Ich rief sofort Leas Therapeutin an. Mir war in diesen Tagen nicht klar, wie ernst Lea ihre Suizidgedanken gemeint hatte und ich wollte abwarten, wie sie die Lage beurteilt. Einige Tage später, nach der nächsten Therapiestunde, rief mich die Therapeutin ins Zimmer und sagte: „Lea muss ins Krankenhaus. Sofort. Es besteht akute Suizidgefahr.“
Dem Psychologen im Krankenhaus sagte Lea, sie sehe keinen anderen Weg mehr, als sich das Leben zu nehmen. Sie blieb freiwillig in der Klinik und schlief in den ersten Tagen in einer Art Sicherheitsraum. Dieser Raum ist leer, bis auf eine Matratze – und die Tür muss permanent geöffnet bleiben.

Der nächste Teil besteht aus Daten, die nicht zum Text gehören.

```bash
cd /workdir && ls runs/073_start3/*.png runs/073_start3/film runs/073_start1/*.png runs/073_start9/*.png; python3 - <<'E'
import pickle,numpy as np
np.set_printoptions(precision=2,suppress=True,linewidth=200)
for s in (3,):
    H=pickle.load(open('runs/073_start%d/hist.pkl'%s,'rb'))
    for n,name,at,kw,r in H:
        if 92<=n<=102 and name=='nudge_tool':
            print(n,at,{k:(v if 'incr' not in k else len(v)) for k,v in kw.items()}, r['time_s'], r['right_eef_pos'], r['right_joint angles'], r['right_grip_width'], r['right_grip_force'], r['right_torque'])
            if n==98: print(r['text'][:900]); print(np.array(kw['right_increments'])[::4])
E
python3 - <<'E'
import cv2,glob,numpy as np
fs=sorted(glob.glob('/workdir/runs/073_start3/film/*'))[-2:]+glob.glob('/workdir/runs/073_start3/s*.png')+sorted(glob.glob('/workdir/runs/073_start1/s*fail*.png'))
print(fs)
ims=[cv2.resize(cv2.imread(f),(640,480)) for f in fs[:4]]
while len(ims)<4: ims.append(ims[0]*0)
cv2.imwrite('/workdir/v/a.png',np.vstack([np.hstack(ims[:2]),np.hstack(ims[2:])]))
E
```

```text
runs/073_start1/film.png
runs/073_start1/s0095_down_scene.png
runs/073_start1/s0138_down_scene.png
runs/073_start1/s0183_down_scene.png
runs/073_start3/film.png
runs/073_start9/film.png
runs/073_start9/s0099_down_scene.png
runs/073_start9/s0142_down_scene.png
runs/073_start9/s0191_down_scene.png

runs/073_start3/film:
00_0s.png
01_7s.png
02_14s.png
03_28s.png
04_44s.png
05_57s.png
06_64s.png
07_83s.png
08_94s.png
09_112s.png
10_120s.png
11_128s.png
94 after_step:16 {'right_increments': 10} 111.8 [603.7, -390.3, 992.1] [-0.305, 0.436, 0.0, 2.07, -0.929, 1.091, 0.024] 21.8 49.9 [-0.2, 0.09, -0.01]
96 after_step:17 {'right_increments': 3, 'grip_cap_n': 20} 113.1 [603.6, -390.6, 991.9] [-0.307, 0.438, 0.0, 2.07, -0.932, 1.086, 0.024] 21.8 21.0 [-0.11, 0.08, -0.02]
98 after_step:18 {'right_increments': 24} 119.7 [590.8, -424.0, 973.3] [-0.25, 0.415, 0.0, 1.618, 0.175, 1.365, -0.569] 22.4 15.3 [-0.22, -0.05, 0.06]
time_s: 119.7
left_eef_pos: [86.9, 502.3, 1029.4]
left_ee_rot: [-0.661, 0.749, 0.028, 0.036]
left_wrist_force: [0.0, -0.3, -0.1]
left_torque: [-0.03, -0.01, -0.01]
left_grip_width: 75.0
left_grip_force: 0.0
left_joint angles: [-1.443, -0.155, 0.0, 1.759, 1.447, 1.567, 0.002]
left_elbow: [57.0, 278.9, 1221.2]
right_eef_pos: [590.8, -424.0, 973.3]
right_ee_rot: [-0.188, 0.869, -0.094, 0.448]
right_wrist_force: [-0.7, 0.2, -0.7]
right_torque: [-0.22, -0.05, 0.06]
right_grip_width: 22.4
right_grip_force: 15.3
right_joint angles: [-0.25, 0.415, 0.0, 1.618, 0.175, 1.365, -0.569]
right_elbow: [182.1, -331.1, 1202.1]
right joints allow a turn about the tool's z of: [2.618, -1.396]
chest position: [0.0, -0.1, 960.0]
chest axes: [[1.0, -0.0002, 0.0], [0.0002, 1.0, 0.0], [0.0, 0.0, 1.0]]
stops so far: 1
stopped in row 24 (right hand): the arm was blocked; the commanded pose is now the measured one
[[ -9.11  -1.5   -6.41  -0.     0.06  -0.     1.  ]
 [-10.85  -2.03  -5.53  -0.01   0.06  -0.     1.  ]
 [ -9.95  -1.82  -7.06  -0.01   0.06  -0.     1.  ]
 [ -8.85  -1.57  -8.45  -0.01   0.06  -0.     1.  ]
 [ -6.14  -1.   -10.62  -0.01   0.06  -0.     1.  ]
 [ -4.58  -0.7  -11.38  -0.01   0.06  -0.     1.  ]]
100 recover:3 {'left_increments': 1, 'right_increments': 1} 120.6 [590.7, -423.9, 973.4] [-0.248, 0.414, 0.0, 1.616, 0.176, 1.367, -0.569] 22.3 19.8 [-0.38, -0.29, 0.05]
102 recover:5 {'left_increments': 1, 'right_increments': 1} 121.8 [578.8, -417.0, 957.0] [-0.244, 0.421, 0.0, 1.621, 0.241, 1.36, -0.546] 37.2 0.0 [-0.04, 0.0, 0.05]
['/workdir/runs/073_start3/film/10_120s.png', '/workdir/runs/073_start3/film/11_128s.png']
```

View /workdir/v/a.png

Mein Mann und ich fuhren nach Hause. Ich selbst hatte mich bis zu diesem Zeitpunkt innerlich zusammengerissen. Damit war jetzt Schluss. Die angestaute Trauer überkam mich, und ich ließ es zu. Ich weinte eine ganze Woche lang, immer wieder, jeden Tag. Mein Körper war zu nichts anderem imstande.
Ich musste lernen, meine Tochter loszulassen
Wenn dein Kind plant, sich das Leben zu nehmen, musst du etwas tun, das dir zutiefst widerstrebt: Du musst die Verantwortung abgeben, weil du als Elternteil nicht mehr helfen kannst. Wenn du das nicht tust, wirst du dich, falls es schiefgeht, fragen müssen, ob du damit leben kannst.
Ich ging auch zu meinem Hausarzt, der mich sofort vier Wochen krankschrieb. Ich habe einen Job, doch an Arbeiten war nicht zu denken. Dazu verordnete mir mein Arzt Antidepressiva in niedriger Dosis, die mir dabei halfen einzuschlafen.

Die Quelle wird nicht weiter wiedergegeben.